How extracellular DNA triggers IL-1β release from PBMC is less clear. AIM2 is the primary dsDNA-sensing inflammasome in mice, whereas in human myeloid cells, dsDNA triggers the cytosolic cyclic GMP-AMP synthase (cGAS) stimulator of interferon genes (STING) pathway, which subsequently activates NLRP3.8 Consistent with this latter model for dsDNA-induced STING and inflammasome signaling, Barnett et al. show that STING inhibition ablates IL-1β release in the epithelial cell-PBMC co-culture; however, NLRP3 inhibition did not block IL-1β release within infected co-cultures, indicating the participation of a non-NLRP3 inflammasome. Further experiments with genetic knockouts are required to resolve the involvement of cGAS/STING with inflammasome pathway(s) in extracellular DNA sensing.
Interferons and inflammasomes often counter-regulate each other.

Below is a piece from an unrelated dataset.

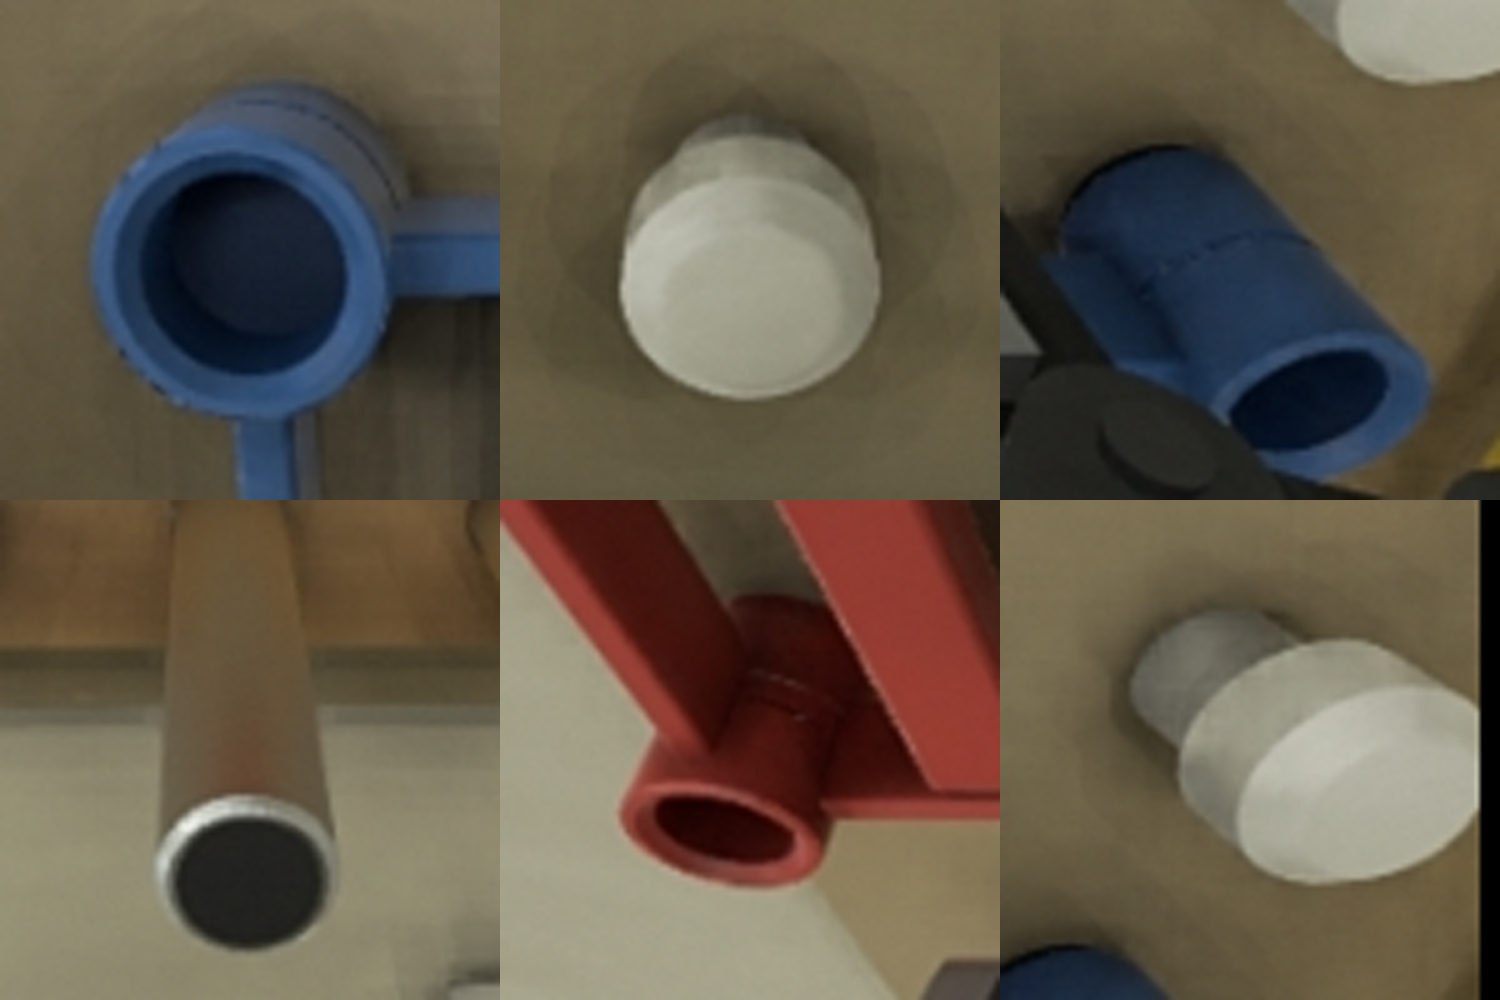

Di Domizio et al.9 recently showed that mtDNA from infected epithelial cells activates cGAS/STING signaling in macrophages to drive aberrant Type I interferon expression. It is, however, unclear whether an individual myeloid cell exposed to extracellular DNA can trigger both inflammasome and interferon signaling. It is also unclear how extracellular gDNA or mtDNA may enter cells to access myeloid cytosolic sensors (e.g., cGAS, NLRP3, or AIM2). Answering these outstanding questions could identify new therapeutic strategies for selectively inhibiting pathological inflammasome signaling without affecting anti-viral defense.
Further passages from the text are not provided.